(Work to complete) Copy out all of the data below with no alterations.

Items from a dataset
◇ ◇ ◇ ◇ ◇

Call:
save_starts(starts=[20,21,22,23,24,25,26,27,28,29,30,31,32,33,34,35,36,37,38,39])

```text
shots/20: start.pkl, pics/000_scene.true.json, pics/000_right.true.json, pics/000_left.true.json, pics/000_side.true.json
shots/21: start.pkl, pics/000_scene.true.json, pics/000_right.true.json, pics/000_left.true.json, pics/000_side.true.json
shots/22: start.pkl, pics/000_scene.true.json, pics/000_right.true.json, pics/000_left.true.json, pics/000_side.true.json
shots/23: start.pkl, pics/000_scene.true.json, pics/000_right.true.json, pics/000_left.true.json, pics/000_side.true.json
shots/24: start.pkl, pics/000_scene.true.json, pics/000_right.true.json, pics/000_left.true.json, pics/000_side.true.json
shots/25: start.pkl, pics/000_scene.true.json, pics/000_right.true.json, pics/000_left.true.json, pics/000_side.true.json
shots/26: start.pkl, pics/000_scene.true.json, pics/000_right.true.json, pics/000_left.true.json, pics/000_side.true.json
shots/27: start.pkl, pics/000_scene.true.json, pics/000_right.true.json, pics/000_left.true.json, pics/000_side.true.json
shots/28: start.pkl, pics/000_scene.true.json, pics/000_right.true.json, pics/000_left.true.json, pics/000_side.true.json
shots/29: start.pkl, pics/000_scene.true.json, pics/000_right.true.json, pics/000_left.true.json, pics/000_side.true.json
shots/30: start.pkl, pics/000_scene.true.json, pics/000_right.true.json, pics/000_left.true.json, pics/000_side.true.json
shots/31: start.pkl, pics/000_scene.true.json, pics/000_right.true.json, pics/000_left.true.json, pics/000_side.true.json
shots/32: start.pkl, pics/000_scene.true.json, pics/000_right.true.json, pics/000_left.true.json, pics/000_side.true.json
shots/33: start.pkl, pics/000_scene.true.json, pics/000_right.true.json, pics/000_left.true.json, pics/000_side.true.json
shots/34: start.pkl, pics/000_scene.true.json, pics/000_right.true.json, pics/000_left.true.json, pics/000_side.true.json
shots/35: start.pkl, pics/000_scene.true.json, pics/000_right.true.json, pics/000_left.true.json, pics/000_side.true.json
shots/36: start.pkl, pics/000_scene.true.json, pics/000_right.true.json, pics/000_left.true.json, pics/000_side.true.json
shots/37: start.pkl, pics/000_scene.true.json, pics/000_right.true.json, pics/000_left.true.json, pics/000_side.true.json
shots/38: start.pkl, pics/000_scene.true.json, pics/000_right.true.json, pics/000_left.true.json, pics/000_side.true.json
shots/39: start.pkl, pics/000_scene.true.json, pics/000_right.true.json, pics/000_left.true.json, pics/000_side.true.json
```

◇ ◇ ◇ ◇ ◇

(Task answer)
Call:
save_starts(starts=[20,21,22,23,24,25,26,27,28,29,30,31,32,33,34,35,36,37,38,39])

```text
shots/20: start.pkl, pics/000_scene.true.json, pics/000_right.true.json, pics/000_left.true.json, pics/000_side.true.json
shots/21: start.pkl, pics/000_scene.true.json, pics/000_right.true.json, pics/000_left.true.json, pics/000_side.true.json
shots/22: start.pkl, pics/000_scene.true.json, pics/000_right.true.json, pics/000_left.true.json, pics/000_side.true.json
shots/23: start.pkl, pics/000_scene.true.json, pics/000_right.true.json, pics/000_left.true.json, pics/000_side.true.json
shots/24: start.pkl, pics/000_scene.true.json, pics/000_right.true.json, pics/000_left.true.json, pics/000_side.true.json
shots/25: start.pkl, pics/000_scene.true.json, pics/000_right.true.json, pics/000_left.true.json, pics/000_side.true.json
shots/26: start.pkl, pics/000_scene.true.json, pics/000_right.true.json, pics/000_left.true.json, pics/000_side.true.json
shots/27: start.pkl, pics/000_scene.true.json, pics/000_right.true.json, pics/000_left.true.json, pics/000_side.true.json
shots/28: start.pkl, pics/000_scene.true.json, pics/000_right.true.json, pics/000_left.true.json, pics/000_side.true.json
shots/29: start.pkl, pics/000_scene.true.json, pics/000_right.true.json, pics/000_left.true.json, pics/000_side.true.json
shots/30: start.pkl, pics/000_scene.true.json, pics/000_right.true.json, pics/000_left.true.json, pics/000_side.true.json
shots/31: start.pkl, pics/000_scene.true.json, pics/000_right.true.json, pics/000_left.true.json, pics/000_side.true.json
shots/32: start.pkl, pics/000_scene.true.json, pics/000_right.true.json, pics/000_left.true.json, pics/000_side.true.json
shots/33: start.pkl, pics/000_scene.true.json, pics/000_right.true.json, pics/000_left.true.json, pics/000_side.true.json
shots/34: start.pkl, pics/000_scene.true.json, pics/000_right.true.json, pics/000_left.true.json, pics/000_side.true.json
shots/35: start.pkl, pics/000_scene.true.json, pics/000_right.true.json, pics/000_left.true.json, pics/000_side.true.json
shots/36: start.pkl, pics/000_scene.true.json, pics/000_right.true.json, pics/000_left.true.json, pics/000_side.true.json
shots/37: start.pkl, pics/000_scene.true.json, pics/000_right.true.json, pics/000_left.true.json, pics/000_side.true.json
shots/38: start.pkl, pics/000_scene.true.json, pics/000_right.true.json, pics/000_left.true.json, pics/000_side.true.json
shots/39: start.pkl, pics/000_scene.true.json, pics/000_right.true.json, pics/000_left.true.json, pics/000_side.true.json
```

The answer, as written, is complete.